Underlying the work of the most expensive reconciliation project the city has ever undertaken is a multi-year attempt to re-root Vancouver in the culture of its earliest inhabitants. The next step, a process that could see key place names replaced with Indigenous ones, is potentially more controversial. “Bridges, streets and buildings” are all open to consideration, Reimer says. Emotions will run high, but many believe it’s time.

READ MORE: How you can celebrate Canada’s 150th anniversary

Vancouver sits near the heart of Canada’s pre-contact capital. By the 18th century, twice as many lived in thriving, well-fortified villages of fishers, tanners, potters and toy-makers surrounding the Georgia Strait as in the rest of Canada combined (more, even, than in New York). But while some 200 B.C. place names commemorate the voyages of Captains Cook and Vancouver, who arrived toward the end of that century, there isn’t even a plaque to commemorate a smallpox plague that wiped out all but 10 per cent of B.C.’s Indigenous inhabitants—arguably the most significant event in the province’s history.

No surprise, then, that Canada 150 is spurring a creative outpouring among Indigenous artists to shine light on some of these painful chapters. “Remember, Resist, Redraw,” a cross-country poster project led by the Graphic History Collective, is putting an Indigenous lens on key events in Canadian history. #Resist150, a multimedia project led by Metis artist Christi Belcourt, features poems, shared histories and other “acts of resistance,” like the 150 traditional tattoos Belcourt is aiming to ink over the coming year. And the year’s most talked-about art exhibit, Kent Monkman’s Shame and Prejudice: A Story of Resilience, which opened last month in Toronto, uses the sesquicentennial to ridicule and expand Canada’s rigid, national narrative.

Monkman, a Winnipeg-raised Cree artist, reimagines the grand chronicle, sometimes by inserting his flamboyant, drag queen alter ego, Miss Chief Eagle Testickle. You’ll find Miss Chief, lover of Louis Vuitton and pink heels, in, for example, a cheeky send-up of Robert Harris’s famed portrait of the Fathers of Confederation. She’s nude, seated facing them, her legs akimbo. The men look on in horror, and in lust. He called it The Daddies.

It’s not all fun and transgression, though. In The Scream, a visceral comment on residential schools, Mounties and Grey Nuns tear Indigenous children from their mothers’ arms. Five spectacularly large oil portraits depict all the ways Winnipeg’s colonial history is infecting its future—the racism, violence, alcohol, despair. To Monkman, apparently, the sesquicentennial is synonymous with all that has been lost.

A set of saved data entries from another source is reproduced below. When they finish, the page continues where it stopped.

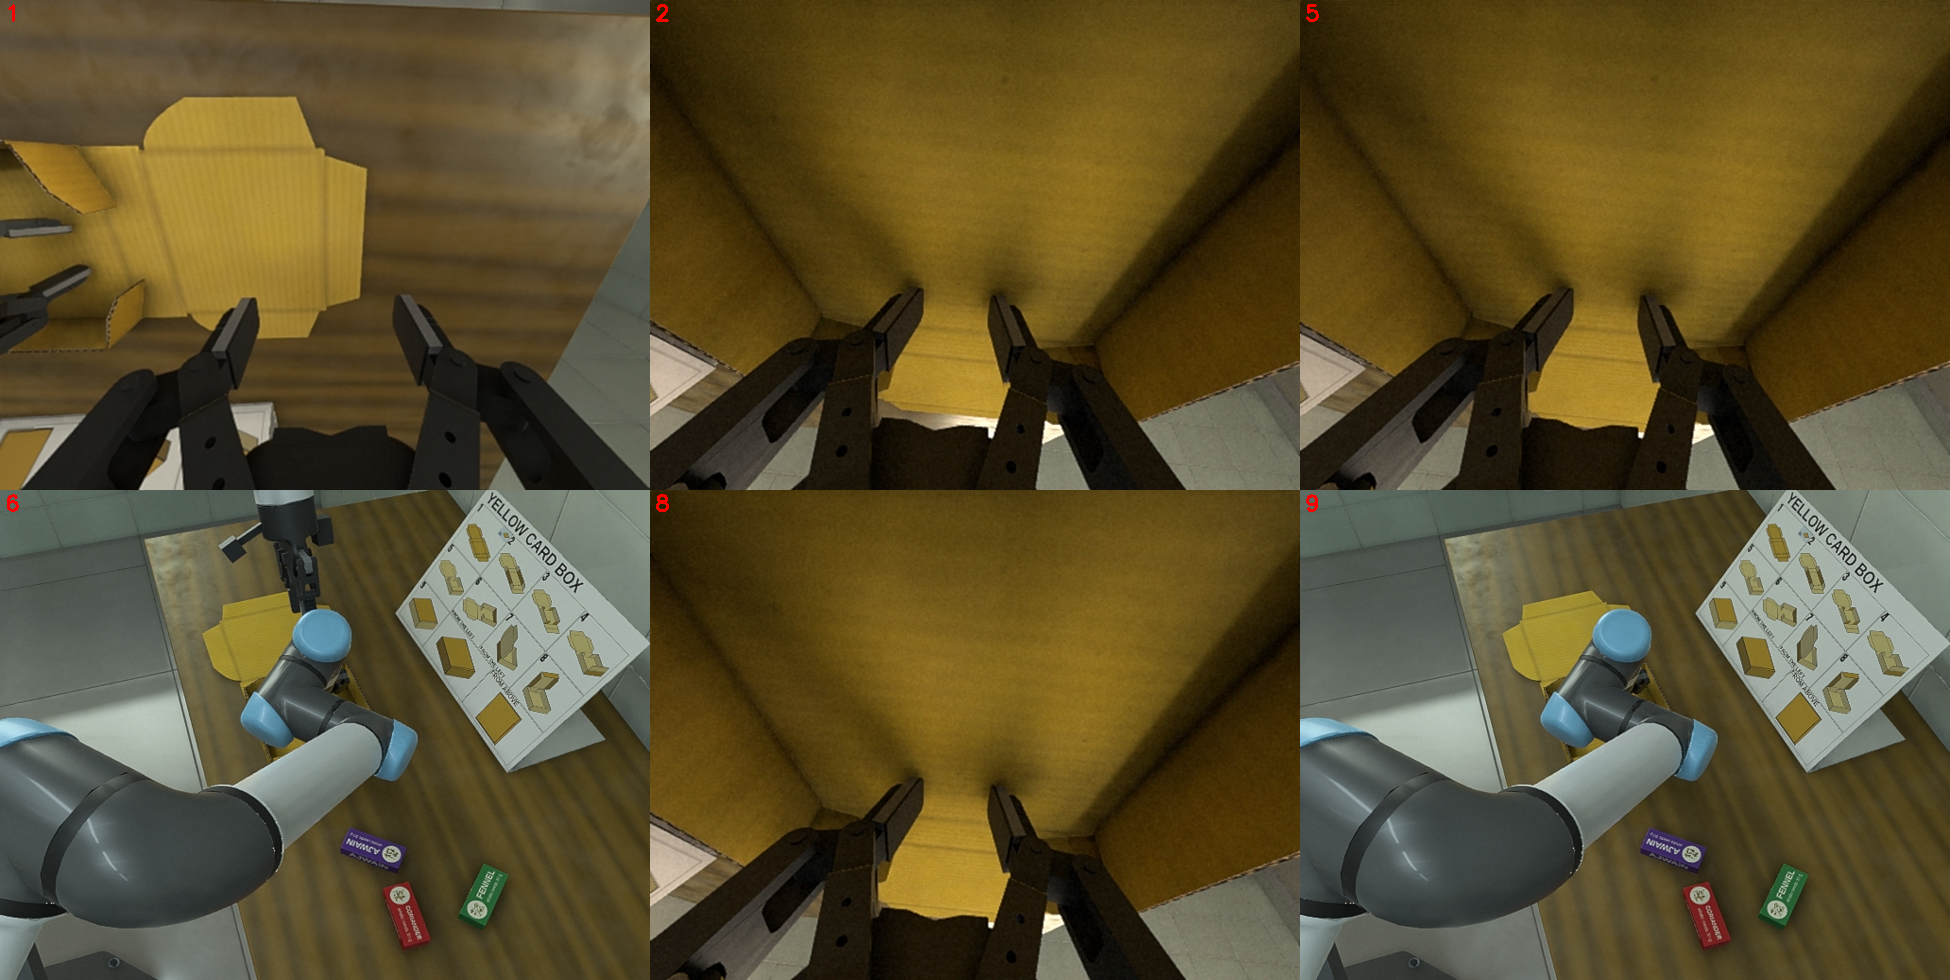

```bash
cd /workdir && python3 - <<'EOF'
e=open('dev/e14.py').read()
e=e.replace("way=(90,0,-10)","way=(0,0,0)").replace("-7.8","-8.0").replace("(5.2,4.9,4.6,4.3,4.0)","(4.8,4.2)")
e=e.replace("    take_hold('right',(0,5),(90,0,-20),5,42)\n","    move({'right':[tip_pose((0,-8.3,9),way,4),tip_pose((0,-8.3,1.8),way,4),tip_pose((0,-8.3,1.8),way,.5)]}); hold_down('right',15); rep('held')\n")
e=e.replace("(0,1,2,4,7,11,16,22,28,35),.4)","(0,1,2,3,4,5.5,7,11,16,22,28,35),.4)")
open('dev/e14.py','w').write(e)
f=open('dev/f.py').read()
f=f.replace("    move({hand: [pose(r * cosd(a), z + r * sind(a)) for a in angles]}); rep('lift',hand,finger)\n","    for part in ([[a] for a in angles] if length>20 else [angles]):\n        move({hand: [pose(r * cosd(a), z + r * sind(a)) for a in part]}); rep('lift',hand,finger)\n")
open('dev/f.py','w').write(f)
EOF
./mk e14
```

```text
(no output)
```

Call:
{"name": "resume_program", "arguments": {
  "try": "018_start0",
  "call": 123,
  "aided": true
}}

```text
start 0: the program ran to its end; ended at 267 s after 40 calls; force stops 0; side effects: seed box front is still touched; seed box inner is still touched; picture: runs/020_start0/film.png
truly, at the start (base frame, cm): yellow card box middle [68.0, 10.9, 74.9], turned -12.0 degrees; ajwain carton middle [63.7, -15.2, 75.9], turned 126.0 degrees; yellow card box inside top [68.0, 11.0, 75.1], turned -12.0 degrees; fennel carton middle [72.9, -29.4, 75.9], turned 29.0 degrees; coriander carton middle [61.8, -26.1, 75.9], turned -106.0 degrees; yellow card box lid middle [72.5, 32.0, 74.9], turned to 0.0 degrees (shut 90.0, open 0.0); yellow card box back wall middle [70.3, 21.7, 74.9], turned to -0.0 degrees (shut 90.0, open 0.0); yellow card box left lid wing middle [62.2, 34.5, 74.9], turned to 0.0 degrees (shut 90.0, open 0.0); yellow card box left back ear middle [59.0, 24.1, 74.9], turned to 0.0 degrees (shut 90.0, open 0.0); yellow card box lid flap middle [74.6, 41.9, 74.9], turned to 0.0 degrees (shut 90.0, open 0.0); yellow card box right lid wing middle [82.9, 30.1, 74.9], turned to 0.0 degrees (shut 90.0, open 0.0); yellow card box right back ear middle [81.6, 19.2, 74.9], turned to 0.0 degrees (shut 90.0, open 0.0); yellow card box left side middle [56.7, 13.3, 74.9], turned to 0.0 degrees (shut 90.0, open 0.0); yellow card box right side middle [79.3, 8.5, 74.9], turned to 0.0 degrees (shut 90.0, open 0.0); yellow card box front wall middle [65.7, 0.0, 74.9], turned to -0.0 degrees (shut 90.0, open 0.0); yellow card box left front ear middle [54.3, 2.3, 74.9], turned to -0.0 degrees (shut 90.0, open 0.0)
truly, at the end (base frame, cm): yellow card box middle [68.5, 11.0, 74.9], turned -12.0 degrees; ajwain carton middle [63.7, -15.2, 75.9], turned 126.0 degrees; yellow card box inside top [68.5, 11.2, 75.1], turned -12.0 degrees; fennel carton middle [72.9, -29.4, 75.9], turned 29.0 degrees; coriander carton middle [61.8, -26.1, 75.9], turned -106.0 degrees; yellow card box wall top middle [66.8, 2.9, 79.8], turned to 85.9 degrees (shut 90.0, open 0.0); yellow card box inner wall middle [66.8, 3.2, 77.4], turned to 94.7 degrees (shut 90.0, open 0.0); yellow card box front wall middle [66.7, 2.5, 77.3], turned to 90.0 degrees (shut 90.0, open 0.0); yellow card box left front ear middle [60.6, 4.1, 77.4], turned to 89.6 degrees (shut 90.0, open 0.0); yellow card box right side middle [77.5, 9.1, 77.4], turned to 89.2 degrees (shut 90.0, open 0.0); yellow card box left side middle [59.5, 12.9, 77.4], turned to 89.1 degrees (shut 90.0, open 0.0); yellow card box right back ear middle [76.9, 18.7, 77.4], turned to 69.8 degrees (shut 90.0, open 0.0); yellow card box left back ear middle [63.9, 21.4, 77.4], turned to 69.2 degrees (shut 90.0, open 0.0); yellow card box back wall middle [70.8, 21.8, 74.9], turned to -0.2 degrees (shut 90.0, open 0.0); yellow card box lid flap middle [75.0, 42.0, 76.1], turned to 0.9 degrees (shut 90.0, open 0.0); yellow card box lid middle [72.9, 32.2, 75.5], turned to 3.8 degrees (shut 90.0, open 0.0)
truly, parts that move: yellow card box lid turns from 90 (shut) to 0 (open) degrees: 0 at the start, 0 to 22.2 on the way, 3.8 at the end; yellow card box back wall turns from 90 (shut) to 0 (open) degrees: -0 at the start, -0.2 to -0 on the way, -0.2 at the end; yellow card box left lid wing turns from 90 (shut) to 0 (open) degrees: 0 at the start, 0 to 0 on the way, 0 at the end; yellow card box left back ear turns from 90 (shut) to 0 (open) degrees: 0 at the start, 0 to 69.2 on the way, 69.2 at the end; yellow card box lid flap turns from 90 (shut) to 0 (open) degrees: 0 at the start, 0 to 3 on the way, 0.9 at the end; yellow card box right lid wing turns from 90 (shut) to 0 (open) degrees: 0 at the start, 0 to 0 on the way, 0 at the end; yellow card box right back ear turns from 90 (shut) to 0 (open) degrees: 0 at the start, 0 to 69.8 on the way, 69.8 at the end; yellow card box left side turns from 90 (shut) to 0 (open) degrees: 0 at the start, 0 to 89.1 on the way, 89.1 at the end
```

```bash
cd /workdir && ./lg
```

But his art—gratifyingly—is no longer truly subversive. A truer, less simplistic Canadian narrative is finally starting to emerge. It rejects the idea of 1867 as a starting point, acknowledges the country’s many sins and returns the Indigenous perspective to where it belongs: front and centre, as the best and most enduring part of the Canadian story—a tale that stretches back not 150 years, but 12,000. That’s the version Vancouver is hoping to tell.